The Optical Cavity Furnace is versatile. Each step in the solar cell
manufacturing process typically requires a different furnace configuration and
temperature profile. However, with the OCF, a solar cell manufacturer simply
tells a computer (using NREL proprietary software) what temperature profile is
necessary for processing a solar cell.
So, the OCF can perform five different process steps without the
retooling and reconfiguration required by the furnaces used today, all the
while incrementally improving the sunlight-to-electricity conversion efficiency
of each solar cell.
###
Photons have special qualities that prove useful in creating solar
cells.
When light is shined on silicon atoms that are bonded electronically to
each other it changes their potential. The work by Bhushan Sopori and his
colleagues ensures that that change is for the better.
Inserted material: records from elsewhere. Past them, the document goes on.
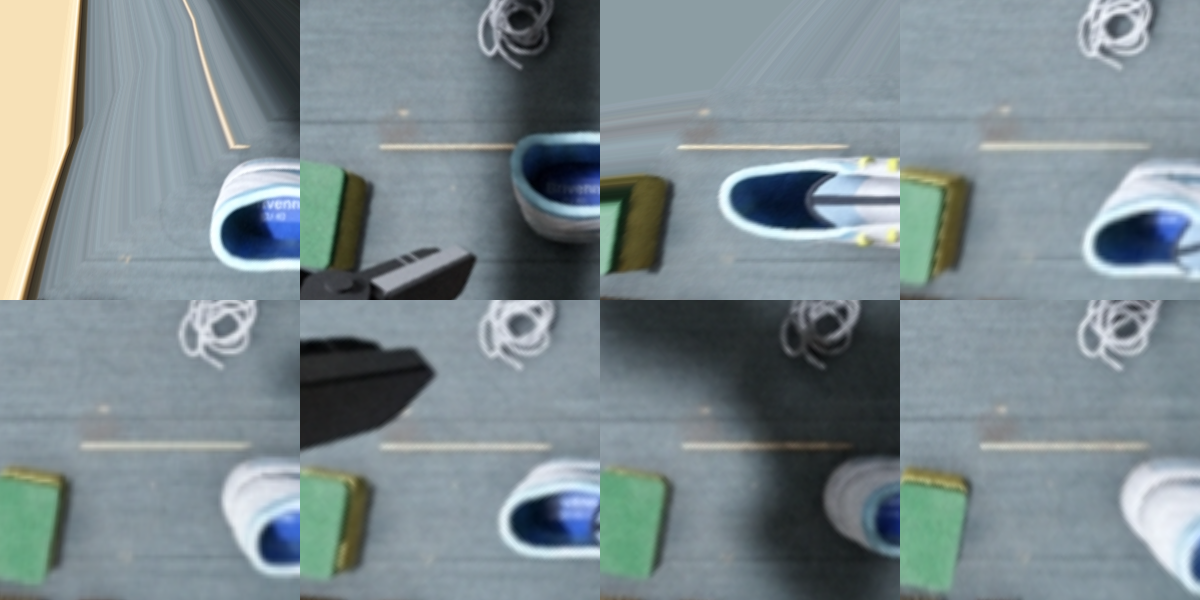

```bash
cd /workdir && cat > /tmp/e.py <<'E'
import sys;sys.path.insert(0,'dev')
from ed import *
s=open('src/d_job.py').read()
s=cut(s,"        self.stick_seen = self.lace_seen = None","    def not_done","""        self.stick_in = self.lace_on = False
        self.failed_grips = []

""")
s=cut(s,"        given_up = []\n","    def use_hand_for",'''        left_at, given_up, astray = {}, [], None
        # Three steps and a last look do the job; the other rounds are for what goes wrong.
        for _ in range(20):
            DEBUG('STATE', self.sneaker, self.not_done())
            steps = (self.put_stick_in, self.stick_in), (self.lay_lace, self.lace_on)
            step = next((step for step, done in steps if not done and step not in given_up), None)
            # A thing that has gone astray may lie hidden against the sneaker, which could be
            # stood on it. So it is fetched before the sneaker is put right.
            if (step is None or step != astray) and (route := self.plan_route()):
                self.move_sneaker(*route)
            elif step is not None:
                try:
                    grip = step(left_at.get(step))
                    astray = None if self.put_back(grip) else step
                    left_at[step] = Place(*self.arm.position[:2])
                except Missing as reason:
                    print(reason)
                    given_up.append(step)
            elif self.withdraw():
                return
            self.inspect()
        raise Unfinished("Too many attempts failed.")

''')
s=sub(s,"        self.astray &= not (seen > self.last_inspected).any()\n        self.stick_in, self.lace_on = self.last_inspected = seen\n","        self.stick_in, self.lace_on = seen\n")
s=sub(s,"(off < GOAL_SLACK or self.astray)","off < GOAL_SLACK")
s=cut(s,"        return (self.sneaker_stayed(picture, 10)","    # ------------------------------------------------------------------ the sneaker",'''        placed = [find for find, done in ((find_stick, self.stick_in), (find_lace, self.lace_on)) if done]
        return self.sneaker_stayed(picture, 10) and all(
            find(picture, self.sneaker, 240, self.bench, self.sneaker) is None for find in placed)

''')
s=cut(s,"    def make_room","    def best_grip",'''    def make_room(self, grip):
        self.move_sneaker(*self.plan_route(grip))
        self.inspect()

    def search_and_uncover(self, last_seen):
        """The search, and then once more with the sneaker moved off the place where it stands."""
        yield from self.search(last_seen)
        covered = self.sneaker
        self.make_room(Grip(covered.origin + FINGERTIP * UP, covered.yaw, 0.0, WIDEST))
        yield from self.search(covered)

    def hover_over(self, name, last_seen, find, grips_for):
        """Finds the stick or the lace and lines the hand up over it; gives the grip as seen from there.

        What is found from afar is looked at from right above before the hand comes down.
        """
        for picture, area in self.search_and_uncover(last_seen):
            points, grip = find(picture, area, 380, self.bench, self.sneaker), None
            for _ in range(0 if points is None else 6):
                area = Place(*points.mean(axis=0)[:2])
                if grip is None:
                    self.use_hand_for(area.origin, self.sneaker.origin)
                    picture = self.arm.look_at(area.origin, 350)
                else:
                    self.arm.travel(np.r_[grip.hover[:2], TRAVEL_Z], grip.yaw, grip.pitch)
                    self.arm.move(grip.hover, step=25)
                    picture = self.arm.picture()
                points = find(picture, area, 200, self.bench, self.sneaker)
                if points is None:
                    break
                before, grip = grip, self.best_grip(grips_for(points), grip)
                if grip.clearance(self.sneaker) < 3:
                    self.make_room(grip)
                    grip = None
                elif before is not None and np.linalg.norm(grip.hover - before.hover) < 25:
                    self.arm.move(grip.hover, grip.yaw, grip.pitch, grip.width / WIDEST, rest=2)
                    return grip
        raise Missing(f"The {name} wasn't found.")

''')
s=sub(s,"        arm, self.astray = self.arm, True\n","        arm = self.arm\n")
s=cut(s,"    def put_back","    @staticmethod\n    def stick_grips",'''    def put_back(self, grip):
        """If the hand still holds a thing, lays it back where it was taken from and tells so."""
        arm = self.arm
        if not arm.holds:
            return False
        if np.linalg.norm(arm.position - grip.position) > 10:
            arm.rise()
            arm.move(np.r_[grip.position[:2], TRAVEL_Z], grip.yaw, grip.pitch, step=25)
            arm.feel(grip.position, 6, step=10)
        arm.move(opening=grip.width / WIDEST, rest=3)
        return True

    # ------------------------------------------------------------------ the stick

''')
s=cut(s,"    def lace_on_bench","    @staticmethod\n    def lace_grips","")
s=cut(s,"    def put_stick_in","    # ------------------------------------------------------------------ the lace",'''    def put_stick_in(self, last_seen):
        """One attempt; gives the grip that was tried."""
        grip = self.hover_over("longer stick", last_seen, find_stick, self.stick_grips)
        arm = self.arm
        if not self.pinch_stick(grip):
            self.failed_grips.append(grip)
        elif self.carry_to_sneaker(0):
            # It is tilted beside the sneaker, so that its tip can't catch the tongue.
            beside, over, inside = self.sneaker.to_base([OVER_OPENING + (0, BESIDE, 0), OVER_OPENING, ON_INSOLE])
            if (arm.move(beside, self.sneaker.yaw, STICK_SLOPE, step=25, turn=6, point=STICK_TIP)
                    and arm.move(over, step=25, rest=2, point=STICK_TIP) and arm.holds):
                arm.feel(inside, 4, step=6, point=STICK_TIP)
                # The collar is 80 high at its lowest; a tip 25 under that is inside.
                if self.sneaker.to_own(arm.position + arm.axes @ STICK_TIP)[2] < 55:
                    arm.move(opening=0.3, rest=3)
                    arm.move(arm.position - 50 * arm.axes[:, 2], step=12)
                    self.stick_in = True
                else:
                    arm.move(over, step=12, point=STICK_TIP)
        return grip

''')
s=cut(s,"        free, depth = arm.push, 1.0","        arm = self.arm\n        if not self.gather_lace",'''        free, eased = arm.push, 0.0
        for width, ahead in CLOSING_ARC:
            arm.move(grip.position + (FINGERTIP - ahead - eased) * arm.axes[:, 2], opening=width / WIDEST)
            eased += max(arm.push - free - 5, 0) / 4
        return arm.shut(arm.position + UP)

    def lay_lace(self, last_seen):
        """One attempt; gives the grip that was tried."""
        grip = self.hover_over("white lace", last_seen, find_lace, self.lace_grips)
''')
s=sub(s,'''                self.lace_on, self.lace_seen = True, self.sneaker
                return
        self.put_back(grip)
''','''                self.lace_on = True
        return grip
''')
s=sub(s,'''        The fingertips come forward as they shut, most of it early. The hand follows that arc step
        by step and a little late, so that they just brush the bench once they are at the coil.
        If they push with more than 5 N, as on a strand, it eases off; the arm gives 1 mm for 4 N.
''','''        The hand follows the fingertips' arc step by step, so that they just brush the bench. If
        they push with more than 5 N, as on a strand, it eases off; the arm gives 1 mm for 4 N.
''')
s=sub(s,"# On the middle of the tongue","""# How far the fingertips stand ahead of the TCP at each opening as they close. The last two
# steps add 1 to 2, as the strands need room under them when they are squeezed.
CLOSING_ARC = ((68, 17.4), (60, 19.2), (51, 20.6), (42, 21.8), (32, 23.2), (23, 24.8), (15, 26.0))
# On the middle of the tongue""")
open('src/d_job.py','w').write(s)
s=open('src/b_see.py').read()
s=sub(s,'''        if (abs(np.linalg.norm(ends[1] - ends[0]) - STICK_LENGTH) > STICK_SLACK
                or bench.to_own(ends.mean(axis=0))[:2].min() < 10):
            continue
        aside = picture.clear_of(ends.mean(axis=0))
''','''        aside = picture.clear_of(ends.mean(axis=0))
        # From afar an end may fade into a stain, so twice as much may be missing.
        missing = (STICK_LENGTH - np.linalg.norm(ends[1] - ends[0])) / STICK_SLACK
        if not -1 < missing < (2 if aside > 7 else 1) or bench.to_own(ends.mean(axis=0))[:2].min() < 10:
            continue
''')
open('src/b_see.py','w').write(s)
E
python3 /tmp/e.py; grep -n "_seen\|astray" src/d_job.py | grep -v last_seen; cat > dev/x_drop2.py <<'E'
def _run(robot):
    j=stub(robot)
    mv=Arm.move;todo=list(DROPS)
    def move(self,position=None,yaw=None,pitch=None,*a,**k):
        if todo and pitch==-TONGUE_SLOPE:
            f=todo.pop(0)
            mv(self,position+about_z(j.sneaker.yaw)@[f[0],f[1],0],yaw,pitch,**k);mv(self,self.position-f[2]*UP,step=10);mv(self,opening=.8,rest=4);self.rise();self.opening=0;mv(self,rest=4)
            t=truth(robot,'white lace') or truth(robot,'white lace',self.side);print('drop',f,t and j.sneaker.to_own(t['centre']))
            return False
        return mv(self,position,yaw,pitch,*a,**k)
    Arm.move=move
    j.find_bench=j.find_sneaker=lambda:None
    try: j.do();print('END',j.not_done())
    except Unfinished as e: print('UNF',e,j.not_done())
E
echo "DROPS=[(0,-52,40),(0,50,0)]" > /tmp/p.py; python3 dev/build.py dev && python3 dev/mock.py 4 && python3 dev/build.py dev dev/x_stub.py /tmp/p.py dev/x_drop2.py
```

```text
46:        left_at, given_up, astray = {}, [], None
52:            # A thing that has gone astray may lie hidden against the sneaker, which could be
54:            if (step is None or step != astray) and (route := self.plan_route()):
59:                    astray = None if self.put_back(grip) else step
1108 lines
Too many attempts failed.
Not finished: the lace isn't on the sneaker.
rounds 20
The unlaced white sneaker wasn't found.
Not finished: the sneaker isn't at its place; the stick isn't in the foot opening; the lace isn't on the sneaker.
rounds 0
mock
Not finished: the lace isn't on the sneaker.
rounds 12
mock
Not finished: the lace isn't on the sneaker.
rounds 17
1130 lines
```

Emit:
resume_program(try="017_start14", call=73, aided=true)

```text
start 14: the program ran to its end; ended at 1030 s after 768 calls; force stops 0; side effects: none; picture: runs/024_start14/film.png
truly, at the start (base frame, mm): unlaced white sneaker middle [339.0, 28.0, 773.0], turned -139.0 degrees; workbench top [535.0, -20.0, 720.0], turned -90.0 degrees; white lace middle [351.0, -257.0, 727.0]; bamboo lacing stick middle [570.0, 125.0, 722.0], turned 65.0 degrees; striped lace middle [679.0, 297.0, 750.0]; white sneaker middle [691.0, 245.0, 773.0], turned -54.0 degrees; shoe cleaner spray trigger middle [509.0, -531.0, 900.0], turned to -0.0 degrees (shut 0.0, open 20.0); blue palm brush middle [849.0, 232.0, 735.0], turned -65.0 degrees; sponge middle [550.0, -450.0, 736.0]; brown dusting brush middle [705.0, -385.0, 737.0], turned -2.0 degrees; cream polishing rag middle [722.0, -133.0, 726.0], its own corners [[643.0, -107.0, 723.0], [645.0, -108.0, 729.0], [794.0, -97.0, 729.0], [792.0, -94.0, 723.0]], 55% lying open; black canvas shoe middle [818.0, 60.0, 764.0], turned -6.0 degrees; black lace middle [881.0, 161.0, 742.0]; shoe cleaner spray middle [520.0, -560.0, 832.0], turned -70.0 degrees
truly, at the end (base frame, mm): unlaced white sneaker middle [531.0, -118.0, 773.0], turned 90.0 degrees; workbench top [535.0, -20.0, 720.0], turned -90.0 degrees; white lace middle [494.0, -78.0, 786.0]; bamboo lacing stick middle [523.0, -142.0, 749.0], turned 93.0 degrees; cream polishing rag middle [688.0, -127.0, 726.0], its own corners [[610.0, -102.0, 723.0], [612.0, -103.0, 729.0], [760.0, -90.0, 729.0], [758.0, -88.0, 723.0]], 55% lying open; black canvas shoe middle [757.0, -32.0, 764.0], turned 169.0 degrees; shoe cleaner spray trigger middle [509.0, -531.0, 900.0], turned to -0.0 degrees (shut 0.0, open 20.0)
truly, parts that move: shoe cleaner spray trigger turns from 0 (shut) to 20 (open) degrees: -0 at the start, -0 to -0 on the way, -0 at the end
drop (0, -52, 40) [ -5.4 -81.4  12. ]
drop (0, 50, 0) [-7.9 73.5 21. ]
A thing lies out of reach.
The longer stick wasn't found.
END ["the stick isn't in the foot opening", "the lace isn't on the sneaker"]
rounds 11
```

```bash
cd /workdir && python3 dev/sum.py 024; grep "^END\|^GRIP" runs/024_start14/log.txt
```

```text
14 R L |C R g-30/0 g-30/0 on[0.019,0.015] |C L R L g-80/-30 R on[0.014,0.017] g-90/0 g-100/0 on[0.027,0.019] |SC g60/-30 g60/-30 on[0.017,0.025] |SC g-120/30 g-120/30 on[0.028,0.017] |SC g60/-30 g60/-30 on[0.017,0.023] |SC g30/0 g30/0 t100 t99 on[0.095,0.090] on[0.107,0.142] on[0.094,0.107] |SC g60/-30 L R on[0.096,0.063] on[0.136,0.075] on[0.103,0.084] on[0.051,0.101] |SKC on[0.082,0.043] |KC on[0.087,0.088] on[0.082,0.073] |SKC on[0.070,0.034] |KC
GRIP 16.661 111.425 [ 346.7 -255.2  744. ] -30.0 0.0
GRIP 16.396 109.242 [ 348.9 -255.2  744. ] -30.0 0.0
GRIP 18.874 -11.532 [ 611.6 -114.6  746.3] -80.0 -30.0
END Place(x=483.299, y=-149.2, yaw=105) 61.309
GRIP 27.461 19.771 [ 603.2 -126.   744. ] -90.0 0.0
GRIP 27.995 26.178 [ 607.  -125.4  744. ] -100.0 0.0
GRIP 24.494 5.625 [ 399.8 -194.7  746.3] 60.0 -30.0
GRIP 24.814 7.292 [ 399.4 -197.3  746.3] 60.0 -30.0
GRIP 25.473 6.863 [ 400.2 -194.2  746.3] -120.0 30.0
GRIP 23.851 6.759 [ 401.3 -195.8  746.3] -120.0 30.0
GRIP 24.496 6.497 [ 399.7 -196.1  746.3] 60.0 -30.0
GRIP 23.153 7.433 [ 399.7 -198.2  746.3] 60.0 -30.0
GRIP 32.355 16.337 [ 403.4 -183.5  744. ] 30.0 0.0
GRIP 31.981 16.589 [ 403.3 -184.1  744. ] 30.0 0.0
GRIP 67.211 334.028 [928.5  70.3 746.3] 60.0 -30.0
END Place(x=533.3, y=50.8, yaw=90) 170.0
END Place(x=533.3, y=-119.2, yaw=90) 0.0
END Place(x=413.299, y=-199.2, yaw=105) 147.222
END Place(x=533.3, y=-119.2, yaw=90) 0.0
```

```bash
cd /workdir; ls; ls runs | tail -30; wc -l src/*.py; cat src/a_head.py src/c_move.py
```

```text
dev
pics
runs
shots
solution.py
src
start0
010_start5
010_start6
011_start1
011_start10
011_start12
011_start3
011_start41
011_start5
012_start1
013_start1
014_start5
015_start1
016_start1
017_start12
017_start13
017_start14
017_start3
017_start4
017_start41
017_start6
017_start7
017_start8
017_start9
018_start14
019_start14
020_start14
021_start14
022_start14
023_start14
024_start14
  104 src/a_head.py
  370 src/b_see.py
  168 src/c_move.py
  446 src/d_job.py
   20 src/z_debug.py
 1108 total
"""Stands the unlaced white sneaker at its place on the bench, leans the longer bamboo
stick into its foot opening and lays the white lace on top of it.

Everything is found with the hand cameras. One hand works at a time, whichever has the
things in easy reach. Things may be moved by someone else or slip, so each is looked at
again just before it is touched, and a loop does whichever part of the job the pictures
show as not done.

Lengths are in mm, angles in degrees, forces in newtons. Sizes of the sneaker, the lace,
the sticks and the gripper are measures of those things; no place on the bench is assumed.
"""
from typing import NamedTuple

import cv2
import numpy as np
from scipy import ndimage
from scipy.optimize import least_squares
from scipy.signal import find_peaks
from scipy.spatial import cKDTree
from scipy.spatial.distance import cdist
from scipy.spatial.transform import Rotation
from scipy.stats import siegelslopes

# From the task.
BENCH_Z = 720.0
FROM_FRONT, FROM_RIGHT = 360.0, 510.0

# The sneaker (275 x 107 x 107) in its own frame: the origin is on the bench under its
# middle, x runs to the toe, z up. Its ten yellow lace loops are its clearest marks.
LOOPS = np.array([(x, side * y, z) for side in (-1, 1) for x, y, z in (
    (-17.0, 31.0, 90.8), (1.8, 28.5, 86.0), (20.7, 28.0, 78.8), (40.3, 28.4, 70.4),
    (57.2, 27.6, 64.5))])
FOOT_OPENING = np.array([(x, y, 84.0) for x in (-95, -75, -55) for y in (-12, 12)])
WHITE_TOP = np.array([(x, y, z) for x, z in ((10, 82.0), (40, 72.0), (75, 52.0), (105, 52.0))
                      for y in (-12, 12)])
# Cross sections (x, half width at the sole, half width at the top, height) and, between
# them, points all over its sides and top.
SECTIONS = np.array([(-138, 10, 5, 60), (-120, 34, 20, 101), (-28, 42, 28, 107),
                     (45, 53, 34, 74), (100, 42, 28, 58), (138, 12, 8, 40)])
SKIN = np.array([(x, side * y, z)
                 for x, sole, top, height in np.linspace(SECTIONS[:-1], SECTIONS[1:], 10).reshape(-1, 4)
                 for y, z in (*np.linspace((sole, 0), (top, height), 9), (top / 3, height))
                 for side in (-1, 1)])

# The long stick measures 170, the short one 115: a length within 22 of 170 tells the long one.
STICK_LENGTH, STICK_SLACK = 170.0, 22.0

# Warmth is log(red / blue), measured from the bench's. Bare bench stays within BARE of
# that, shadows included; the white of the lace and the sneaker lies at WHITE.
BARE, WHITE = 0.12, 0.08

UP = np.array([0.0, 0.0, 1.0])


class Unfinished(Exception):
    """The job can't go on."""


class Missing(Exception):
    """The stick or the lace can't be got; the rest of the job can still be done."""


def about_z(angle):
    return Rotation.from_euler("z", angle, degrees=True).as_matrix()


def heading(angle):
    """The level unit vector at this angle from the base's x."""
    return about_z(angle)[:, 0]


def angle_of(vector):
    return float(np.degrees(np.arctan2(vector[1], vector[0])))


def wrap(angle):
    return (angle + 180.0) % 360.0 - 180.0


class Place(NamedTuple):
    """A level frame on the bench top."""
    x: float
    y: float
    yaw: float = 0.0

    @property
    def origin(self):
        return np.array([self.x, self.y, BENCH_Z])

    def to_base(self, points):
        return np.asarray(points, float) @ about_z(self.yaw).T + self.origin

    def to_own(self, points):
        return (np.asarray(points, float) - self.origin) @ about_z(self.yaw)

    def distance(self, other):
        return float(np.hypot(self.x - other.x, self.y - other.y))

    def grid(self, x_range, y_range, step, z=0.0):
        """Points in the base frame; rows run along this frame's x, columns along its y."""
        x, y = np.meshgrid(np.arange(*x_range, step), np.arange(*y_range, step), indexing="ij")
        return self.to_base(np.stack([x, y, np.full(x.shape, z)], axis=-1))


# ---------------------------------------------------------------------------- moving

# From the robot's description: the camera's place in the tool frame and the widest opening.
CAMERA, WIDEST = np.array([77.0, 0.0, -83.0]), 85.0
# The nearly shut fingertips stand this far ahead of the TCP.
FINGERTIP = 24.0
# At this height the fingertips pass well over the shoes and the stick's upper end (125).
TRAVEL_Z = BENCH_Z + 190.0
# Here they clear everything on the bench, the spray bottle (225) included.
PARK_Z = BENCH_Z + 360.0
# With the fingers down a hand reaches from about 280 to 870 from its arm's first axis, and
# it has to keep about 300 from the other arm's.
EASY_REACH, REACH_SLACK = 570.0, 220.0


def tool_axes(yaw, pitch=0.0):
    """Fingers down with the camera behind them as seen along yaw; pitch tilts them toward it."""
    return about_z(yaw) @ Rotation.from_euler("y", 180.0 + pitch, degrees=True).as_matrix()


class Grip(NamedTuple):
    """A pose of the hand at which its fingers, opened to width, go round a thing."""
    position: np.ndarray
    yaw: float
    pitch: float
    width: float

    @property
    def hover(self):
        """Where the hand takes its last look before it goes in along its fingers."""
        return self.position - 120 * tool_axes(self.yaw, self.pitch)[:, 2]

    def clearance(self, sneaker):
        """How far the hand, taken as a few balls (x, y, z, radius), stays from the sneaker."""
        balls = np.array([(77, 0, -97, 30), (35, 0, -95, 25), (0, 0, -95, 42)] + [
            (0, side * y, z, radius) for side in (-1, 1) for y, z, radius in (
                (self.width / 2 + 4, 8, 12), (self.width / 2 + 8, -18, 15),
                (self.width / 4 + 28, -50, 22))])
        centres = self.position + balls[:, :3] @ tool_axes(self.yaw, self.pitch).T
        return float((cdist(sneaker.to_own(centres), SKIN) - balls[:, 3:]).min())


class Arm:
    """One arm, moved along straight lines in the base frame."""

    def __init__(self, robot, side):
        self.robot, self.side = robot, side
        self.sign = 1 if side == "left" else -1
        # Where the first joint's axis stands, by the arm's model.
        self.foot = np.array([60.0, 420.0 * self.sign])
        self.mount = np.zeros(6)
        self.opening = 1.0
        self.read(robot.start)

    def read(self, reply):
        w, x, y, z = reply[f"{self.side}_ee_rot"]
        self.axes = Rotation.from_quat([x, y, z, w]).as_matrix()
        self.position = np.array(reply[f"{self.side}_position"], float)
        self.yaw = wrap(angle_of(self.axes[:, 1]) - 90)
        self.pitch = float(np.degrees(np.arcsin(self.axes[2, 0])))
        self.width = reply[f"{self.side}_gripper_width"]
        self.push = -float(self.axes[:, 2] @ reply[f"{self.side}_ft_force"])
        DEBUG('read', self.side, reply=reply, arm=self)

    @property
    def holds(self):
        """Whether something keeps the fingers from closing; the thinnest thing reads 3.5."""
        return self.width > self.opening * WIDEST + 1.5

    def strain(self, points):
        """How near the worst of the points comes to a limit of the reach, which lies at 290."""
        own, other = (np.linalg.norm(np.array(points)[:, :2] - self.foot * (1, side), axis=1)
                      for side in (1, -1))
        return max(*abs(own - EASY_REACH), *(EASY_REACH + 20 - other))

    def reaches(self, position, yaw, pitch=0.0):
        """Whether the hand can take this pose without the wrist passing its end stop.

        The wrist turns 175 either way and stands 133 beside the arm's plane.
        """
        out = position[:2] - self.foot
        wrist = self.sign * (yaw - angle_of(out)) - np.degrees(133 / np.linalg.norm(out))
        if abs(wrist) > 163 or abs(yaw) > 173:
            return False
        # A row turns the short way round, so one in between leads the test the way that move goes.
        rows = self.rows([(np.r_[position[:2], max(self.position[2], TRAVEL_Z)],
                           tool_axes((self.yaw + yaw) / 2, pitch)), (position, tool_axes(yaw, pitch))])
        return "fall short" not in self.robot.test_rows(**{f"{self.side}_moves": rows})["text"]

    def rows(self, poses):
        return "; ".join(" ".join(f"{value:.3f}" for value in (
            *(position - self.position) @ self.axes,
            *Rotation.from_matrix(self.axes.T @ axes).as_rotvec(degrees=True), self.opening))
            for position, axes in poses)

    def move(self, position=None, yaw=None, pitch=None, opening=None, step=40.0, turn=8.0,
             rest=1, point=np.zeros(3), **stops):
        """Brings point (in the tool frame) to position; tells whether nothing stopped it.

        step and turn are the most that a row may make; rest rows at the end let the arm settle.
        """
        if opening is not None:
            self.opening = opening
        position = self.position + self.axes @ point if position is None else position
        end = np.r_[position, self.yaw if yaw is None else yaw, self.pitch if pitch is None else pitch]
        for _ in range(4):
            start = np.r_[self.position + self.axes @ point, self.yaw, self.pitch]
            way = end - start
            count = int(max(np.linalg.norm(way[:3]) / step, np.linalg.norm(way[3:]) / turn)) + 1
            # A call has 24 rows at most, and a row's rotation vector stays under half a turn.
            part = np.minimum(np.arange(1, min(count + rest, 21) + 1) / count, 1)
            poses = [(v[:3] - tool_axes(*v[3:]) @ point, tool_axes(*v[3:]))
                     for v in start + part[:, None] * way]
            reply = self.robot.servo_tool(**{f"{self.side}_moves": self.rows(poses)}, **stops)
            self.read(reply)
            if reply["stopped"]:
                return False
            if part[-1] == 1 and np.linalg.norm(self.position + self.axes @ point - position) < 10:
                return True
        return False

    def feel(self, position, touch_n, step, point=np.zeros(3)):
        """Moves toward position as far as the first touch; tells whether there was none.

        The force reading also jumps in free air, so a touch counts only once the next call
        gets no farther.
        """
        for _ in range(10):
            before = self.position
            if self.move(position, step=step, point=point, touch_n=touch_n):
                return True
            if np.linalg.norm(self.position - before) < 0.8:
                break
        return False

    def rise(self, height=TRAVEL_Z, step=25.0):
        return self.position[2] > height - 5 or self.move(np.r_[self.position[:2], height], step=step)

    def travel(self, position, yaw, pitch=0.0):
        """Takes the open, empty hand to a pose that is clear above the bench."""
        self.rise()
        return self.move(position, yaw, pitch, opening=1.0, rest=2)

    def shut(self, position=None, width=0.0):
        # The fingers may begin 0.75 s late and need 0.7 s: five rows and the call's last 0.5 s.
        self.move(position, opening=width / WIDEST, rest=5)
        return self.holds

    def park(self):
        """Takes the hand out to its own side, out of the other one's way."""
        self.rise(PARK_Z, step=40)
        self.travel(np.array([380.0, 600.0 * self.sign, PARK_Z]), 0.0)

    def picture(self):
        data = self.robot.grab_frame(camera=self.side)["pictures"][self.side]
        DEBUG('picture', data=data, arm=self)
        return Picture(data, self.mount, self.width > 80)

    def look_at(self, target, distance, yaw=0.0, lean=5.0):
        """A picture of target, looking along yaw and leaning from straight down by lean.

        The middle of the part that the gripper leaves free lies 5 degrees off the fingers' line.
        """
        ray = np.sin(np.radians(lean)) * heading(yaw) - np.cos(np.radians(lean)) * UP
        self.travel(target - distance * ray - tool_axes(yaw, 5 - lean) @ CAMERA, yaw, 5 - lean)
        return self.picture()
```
The Optical Cavity Furnace shines visible and near-infrared light to
heat the solar cell, and also shines ultraviolet light to take advantage of
photonic effects that occur deep within the atomic structure of the cell
material. This combination offers unique capabilities that lead to improved device
quality and efficiency.
Iron and other impurities can degrade the silicon quality quickly,
noted Sopori, the principal investigator for the Optical Cavity Furnace (OCF),
developed by the U.S. Department of Energy's National Renewable Energy
Laboratory and its private industry partner AOS Inc. "But shining the
right light on it can remove that impurity from the silicon," Sopori said.
"We've shown that it is possible with the photonic effects to getter these
impurities during solar cell fabrication."
Optics can make a lot of things happen at the interfaces in a cell,
where, for example, metal can reflect the light and speed the diffusion of
impurities, Sopori said.
The lamps in the furnace help fool the impurities in the silicon into
moving out of the way, by creating vacancies.
"We call it injecting vacancies," Sopori said. A vacancy is a
lack of a silicon atom. "If the atom is missing, you have a vacancy here,
an empty space." Those spaces prompt the impurities such as iron to feel
much more like moving – and they do so at a much lower temperature than would
otherwise be required. The iron moves in with the aluminum, creating an
aluminum-iron mix that, happily, is needed anyway as a contact point.
Removing impurities can change a cell's efficiency from 13 percent
to 17 percent. What that means is that 17 percent of the photons that hit the
improved cell are converted into usable electricity.
The absence of cooling water and confinement of energy in the OCF
proves to be a big advantage for lowering the energy payback time of solar
cells.
Other advantages of the photonic approach:
Silicon cells often have silver contacts in front and aluminum contacts
in back. They usually are fired simultaneously as the cell is being formed. The
OCF by selectively heating the interfaces of silicon and metal can better
control the process, and thus create stronger field surfaces and improved cell
performance.
The Optical Cavity Furnace uses photons of light to remove weak,
cracked wafers from the processing line. Photons can more easily produce a
thermal stress in a wafer and screen out bad wafers. The photon process tests
the wafers' integrity right after they are cut. The conventional method
requires physical twisting and bending of the wafers to test for weakness.